It's hard to describe the effect that reading this quite unique book has had on me tonight; I'm only vaguely familiar with the classic arcade games that constitute the bulk of the novel's videogame references, but still I feel spoken to.
Some passages are so good, so apt, that I find myself short of breath: and that sounds hyperbolic even to me, because it's a very rare feeling. That said, there are also some weak moments, especially towards the end of the book.
Went to the Lawrence International spring formal last night with a bunch of people. A good time, I think, though I definitely drank too much, as several Lawrentians and one unlucky busdriver can attest.
Continuing the Monday night tradition we began with El Mariachi last week, tonight Jinx and I (and Freshman Matt, and Jagger) watched The Spanish Apartment, a film so rife with what I can only assume is unintentional awfulness that I couldn't take it seriously.

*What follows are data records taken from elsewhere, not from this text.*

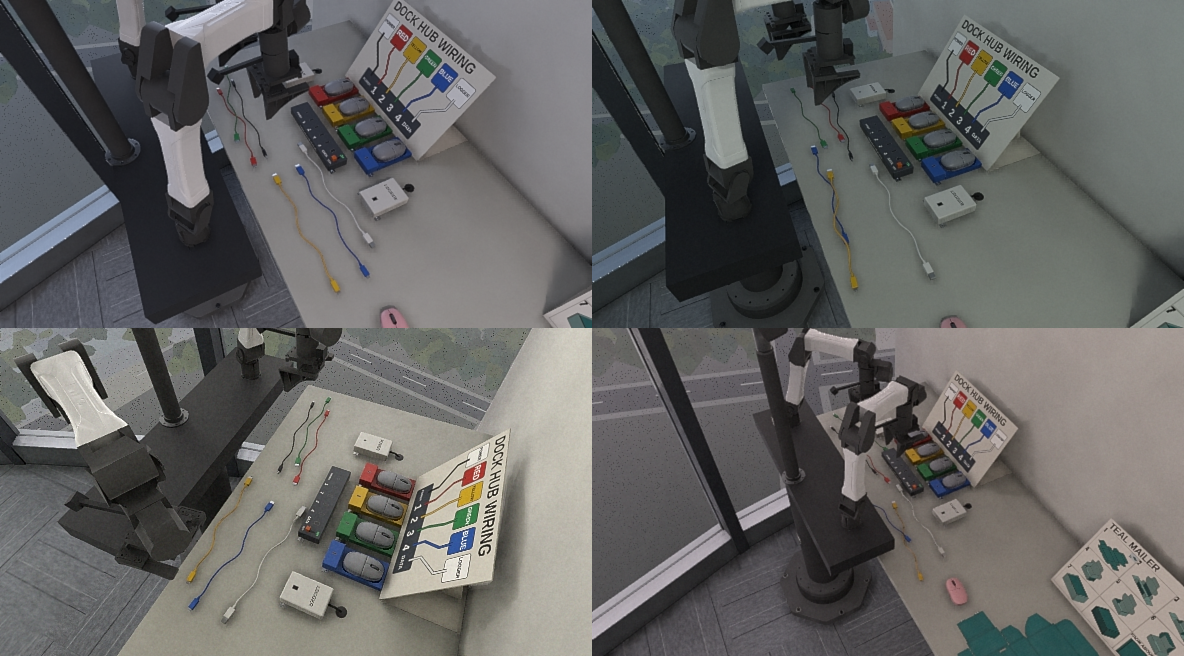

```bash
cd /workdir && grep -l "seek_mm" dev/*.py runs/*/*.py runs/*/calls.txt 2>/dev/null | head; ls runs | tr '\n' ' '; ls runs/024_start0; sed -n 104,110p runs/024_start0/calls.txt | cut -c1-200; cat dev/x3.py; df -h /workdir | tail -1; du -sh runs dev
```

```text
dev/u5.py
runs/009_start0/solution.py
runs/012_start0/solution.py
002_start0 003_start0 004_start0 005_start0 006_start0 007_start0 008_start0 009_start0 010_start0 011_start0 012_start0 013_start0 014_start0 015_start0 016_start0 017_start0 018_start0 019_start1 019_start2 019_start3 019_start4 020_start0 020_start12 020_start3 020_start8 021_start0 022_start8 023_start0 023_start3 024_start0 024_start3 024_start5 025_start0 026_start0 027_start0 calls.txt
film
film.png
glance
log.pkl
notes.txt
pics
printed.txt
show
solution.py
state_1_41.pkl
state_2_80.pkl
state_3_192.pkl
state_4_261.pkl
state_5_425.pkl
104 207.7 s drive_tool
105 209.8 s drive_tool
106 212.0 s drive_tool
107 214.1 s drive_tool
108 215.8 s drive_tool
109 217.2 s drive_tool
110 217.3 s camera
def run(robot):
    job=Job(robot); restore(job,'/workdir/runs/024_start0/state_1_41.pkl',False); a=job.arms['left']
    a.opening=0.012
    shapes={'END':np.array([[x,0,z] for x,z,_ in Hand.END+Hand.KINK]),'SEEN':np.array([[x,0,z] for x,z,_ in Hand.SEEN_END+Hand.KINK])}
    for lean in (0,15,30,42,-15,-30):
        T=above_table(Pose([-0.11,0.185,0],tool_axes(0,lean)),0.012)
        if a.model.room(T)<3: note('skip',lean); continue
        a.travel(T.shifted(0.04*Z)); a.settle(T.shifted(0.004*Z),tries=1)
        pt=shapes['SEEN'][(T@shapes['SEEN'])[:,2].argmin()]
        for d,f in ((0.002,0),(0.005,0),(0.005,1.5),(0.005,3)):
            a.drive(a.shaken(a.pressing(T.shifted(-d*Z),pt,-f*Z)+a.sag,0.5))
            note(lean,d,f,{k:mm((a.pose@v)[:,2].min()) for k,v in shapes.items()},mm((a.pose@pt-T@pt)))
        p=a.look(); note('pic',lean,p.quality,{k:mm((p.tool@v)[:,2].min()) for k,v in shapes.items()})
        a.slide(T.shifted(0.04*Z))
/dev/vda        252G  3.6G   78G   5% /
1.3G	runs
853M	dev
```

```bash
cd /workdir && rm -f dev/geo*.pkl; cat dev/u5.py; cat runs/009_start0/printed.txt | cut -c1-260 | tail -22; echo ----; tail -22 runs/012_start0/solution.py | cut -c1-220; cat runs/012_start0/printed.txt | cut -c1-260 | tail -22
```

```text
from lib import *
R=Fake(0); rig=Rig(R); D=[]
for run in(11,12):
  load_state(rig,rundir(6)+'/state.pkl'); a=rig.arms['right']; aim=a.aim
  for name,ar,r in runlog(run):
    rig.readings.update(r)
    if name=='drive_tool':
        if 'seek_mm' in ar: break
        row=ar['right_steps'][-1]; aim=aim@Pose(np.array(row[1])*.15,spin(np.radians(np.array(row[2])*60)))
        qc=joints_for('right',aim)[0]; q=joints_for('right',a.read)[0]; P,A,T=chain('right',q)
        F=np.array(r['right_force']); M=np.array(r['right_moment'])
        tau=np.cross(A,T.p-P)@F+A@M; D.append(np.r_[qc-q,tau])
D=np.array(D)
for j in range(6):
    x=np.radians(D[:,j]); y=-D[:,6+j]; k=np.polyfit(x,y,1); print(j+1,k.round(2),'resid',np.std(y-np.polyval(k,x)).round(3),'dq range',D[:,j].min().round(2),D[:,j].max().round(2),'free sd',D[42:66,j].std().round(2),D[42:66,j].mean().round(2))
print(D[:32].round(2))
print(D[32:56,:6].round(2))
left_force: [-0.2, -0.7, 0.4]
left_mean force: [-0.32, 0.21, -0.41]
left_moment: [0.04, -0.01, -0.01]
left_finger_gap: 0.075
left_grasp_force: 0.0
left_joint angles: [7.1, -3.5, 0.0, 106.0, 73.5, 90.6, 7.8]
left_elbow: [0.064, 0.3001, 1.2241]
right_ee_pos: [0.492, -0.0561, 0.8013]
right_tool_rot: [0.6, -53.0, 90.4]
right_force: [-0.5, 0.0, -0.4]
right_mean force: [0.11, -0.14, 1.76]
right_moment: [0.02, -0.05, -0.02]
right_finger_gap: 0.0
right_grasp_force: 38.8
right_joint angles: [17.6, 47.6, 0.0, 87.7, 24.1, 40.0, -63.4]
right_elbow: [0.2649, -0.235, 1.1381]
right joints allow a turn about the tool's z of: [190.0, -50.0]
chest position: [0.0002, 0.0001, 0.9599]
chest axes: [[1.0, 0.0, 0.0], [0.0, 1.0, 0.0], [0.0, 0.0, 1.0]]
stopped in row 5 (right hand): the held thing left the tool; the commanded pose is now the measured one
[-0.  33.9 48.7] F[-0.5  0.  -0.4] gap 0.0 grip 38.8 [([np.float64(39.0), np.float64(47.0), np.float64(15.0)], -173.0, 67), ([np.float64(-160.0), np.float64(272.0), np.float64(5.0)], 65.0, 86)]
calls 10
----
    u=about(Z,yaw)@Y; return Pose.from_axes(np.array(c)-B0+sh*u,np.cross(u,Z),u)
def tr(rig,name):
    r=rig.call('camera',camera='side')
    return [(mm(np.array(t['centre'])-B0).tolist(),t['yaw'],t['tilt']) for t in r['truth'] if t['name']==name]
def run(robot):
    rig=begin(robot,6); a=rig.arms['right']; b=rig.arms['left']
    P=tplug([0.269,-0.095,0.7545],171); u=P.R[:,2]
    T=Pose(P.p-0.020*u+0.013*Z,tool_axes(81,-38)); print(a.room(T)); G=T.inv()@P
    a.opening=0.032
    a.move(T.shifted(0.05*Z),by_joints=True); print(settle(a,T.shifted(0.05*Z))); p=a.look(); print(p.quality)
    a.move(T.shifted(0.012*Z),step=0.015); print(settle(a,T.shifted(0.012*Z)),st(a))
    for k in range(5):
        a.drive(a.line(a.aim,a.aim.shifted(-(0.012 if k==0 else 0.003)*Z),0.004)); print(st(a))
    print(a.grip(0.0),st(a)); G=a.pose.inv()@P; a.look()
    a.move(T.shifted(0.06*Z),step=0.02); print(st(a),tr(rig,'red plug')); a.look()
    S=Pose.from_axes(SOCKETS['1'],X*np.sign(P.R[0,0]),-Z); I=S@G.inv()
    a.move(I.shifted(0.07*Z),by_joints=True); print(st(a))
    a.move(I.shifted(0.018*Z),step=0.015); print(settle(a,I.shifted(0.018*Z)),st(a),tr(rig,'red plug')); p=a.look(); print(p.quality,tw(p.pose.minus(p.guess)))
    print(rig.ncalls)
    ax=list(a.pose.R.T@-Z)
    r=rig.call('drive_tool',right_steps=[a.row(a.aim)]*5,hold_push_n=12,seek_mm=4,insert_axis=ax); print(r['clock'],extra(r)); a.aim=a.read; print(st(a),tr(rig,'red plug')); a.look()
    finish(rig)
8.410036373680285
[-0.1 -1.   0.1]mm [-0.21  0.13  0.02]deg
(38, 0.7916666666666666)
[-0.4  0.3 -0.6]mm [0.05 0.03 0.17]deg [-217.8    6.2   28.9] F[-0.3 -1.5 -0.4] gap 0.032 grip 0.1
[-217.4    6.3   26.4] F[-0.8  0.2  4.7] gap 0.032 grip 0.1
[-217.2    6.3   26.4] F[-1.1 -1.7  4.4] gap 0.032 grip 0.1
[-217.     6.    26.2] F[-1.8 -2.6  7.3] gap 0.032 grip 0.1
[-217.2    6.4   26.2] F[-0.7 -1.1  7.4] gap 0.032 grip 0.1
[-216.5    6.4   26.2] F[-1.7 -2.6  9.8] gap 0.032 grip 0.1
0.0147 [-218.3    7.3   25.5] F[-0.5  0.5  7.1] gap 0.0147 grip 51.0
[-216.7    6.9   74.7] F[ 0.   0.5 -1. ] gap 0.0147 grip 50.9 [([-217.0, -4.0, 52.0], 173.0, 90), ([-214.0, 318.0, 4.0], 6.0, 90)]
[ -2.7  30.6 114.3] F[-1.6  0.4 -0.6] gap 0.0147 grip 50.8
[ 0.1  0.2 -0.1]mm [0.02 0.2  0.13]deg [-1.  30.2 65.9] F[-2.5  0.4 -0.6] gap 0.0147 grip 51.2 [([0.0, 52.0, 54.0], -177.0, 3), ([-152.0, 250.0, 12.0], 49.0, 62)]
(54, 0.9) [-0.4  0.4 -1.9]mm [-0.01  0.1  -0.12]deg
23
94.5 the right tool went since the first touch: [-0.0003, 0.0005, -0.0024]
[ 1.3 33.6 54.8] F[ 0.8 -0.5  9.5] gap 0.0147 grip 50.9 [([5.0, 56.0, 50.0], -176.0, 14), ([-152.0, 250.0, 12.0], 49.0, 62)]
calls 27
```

I hope/assume that Comatose Caitlin, who owns the movie, has never been that foolish. To take something so absurd seriously.
There were a few good elements, however, and one of the more amusing ones was the broadly-drawn national stereotypes. The German character acted like Germans I know, spoke careful English like Germans I know, and even seemed to think (to the extent that any character in this movie "seemed to think") like Germans I know.
It was hilarious, and, I assume, intended to be satiric. And while I'm less versed in other stereotypes, the scruffy guitar-playing expatriate American and the charming Italian with his stumbling English are types I've seen often enough in real life. That they were artless caricatures only adds to their appeal, as long as everyone gets the joke.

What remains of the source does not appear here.